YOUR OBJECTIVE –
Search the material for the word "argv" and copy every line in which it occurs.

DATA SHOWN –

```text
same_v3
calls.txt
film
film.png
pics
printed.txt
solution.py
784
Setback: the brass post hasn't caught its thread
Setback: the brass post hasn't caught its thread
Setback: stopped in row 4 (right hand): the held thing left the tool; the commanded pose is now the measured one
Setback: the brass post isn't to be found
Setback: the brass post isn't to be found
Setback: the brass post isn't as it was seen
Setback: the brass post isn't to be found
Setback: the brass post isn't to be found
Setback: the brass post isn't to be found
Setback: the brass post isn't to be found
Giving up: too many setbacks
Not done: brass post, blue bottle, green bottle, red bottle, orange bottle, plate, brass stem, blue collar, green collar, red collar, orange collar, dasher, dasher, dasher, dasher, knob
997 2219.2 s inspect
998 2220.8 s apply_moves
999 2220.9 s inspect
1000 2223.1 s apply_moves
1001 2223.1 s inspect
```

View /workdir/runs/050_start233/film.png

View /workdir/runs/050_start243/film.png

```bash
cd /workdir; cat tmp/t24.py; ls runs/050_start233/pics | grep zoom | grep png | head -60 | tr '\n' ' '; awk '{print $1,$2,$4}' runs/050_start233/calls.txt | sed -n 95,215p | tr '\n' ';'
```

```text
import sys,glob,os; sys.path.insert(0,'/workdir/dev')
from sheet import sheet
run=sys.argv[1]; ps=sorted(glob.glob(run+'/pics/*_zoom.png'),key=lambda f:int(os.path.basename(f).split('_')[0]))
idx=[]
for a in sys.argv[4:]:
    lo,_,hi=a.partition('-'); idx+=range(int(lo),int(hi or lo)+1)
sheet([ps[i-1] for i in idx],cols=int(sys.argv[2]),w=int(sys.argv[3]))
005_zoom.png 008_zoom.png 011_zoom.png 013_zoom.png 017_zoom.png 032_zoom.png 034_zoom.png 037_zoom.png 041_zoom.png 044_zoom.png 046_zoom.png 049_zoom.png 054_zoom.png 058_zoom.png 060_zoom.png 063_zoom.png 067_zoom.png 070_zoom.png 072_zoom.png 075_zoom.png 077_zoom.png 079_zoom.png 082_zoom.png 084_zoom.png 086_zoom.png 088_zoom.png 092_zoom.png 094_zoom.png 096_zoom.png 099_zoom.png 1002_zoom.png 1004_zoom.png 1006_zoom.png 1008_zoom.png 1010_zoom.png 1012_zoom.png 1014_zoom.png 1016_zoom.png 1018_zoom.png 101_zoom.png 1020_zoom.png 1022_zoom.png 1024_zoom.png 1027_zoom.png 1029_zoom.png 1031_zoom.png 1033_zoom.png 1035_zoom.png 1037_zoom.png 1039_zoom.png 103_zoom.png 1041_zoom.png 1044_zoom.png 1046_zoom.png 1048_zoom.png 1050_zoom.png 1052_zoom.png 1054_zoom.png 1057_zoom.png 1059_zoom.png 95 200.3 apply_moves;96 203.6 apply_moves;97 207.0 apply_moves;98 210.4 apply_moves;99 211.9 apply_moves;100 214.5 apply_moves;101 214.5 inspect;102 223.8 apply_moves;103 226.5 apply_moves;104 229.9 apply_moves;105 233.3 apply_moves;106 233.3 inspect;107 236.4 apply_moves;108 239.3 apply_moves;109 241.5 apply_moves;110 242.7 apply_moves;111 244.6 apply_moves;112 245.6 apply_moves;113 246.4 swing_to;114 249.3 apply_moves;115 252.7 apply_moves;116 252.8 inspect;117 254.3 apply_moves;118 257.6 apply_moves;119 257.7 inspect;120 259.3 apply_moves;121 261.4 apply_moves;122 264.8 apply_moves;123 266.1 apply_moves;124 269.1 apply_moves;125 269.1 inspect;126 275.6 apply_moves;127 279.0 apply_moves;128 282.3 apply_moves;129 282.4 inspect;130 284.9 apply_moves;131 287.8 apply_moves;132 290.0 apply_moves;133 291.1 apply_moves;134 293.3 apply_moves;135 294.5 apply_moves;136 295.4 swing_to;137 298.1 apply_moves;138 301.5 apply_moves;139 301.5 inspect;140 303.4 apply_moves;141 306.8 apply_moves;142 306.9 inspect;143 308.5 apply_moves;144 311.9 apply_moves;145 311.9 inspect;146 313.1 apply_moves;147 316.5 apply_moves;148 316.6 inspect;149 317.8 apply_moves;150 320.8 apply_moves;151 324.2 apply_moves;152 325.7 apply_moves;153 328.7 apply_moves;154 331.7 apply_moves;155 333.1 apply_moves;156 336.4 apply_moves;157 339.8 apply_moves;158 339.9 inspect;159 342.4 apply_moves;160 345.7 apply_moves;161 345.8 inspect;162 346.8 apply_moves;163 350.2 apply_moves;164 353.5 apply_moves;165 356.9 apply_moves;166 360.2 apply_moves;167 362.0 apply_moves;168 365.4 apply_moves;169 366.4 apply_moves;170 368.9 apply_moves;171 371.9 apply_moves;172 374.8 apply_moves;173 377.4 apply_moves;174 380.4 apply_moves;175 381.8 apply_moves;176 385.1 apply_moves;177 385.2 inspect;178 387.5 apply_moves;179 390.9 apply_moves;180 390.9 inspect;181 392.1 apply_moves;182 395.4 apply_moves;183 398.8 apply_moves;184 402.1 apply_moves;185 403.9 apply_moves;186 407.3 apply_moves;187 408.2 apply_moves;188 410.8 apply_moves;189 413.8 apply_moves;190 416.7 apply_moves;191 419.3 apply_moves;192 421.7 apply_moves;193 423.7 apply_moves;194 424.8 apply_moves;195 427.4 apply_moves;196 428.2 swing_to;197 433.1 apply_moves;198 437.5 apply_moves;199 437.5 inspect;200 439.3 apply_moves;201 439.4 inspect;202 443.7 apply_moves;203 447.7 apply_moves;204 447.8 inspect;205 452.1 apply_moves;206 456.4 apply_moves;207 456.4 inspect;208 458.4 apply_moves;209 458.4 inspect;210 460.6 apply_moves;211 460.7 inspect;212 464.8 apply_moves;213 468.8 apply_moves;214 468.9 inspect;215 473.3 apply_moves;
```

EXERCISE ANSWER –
run=sys.argv[1]; ps=sorted(glob.glob(run+'/pics/*_zoom.png'),key=lambda f:int(os.path.basename(f).split('_')[0]))
for a in sys.argv[4:]:
sheet([ps[i-1] for i in idx],cols=int(sys.argv[2]),w=int(sys.argv[3]))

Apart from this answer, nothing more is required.